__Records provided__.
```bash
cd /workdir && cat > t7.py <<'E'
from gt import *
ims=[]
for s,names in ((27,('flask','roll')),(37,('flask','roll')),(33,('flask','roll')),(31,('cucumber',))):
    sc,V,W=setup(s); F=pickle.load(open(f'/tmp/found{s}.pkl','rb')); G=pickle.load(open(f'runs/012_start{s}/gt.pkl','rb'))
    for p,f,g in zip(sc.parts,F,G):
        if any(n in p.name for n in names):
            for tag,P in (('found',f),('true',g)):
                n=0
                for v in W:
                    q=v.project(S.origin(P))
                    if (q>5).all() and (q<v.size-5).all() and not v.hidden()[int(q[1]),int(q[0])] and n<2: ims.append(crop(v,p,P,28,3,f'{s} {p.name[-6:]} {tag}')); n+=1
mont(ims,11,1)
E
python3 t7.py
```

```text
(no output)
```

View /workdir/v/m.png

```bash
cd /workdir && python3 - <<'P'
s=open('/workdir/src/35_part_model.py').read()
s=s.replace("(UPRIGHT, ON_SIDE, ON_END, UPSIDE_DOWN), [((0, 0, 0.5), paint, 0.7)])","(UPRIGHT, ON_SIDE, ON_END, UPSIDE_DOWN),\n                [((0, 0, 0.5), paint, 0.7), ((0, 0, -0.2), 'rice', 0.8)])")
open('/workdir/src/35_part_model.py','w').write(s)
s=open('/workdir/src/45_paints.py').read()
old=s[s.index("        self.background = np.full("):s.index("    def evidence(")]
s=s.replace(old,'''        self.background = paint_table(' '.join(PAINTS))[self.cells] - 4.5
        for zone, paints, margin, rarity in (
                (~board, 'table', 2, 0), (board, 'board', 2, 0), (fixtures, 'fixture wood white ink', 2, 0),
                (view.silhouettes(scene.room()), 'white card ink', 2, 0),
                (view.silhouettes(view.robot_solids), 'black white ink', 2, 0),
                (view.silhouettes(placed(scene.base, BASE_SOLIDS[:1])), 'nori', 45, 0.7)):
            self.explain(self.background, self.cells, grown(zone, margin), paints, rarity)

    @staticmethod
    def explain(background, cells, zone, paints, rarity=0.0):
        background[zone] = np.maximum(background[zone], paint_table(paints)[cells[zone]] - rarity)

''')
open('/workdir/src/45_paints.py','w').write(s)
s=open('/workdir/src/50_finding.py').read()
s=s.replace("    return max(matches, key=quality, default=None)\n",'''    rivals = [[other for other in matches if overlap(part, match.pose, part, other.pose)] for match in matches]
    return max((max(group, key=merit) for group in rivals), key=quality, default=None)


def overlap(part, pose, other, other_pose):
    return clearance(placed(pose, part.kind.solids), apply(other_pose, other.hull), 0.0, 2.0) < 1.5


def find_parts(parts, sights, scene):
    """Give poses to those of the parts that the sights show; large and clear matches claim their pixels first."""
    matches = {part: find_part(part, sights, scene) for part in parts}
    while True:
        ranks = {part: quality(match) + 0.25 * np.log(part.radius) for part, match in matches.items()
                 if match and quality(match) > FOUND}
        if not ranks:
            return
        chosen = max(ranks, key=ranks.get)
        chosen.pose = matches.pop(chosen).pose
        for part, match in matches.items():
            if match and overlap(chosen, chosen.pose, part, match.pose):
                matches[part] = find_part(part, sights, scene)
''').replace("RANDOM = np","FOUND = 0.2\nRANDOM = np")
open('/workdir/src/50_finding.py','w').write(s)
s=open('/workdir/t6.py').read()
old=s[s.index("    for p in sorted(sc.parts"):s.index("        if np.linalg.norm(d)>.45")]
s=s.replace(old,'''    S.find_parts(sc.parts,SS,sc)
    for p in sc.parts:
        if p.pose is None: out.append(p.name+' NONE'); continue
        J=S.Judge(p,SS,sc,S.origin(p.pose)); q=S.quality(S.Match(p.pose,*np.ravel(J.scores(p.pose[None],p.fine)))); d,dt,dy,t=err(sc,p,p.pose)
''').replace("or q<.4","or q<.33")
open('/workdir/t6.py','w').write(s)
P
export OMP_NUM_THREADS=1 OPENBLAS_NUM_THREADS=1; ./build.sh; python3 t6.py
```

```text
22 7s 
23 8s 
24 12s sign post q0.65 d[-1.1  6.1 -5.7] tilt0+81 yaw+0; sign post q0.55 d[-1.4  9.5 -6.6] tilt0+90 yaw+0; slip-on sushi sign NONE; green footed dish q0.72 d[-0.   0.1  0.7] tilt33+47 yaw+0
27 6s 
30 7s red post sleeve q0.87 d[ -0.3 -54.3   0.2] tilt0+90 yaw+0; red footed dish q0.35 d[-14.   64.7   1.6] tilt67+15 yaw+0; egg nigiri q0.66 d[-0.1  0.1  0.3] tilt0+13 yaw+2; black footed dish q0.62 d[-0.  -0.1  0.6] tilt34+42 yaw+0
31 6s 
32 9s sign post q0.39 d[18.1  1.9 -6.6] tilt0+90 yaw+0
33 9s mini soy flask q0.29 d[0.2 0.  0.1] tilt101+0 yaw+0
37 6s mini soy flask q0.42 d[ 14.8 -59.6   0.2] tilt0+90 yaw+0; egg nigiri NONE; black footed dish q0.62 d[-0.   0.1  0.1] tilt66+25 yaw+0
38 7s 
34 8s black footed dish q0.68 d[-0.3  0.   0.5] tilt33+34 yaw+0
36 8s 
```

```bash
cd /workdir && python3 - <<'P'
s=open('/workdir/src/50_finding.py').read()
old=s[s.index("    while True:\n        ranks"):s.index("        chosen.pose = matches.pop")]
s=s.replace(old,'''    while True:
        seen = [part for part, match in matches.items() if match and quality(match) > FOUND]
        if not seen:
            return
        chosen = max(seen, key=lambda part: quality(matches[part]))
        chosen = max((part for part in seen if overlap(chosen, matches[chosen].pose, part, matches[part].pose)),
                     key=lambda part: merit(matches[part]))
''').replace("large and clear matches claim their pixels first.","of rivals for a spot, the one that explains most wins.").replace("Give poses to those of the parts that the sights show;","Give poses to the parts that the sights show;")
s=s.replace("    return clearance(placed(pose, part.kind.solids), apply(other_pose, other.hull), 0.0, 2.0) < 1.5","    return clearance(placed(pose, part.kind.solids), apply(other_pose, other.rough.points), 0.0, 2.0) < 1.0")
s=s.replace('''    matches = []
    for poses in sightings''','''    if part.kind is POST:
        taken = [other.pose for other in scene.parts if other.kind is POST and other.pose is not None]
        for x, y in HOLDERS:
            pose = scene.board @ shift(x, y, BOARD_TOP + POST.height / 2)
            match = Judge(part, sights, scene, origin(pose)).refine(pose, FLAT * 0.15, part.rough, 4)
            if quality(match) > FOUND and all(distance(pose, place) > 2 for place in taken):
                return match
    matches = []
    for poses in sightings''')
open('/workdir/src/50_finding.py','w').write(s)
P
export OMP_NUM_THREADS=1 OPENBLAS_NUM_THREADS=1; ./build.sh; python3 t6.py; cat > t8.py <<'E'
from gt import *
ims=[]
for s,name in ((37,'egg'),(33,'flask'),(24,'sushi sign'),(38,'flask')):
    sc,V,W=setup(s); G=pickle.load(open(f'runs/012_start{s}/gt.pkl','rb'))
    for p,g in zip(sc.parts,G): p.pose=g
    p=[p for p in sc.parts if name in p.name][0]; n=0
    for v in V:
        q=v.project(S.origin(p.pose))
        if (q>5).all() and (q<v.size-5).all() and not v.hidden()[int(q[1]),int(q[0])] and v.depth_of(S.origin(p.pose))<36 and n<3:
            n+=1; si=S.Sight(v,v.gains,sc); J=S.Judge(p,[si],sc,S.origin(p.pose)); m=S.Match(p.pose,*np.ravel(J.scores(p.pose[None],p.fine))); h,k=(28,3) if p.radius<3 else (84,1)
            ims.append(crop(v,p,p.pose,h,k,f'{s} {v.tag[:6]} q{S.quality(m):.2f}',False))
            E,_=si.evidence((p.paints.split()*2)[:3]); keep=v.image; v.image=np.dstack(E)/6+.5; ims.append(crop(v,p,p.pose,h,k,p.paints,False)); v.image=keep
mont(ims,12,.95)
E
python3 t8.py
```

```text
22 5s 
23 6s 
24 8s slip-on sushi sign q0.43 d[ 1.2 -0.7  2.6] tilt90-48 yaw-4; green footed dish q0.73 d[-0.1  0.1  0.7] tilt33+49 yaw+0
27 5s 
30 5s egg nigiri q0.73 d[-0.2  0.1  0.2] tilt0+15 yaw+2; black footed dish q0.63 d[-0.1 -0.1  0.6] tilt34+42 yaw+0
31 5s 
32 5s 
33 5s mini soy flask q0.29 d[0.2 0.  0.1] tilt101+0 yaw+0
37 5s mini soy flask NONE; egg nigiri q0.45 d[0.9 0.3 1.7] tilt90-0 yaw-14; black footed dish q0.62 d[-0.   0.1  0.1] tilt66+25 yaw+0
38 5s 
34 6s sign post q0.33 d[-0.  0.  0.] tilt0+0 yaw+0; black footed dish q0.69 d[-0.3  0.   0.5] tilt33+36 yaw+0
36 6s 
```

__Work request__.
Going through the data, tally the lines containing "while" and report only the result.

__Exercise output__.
3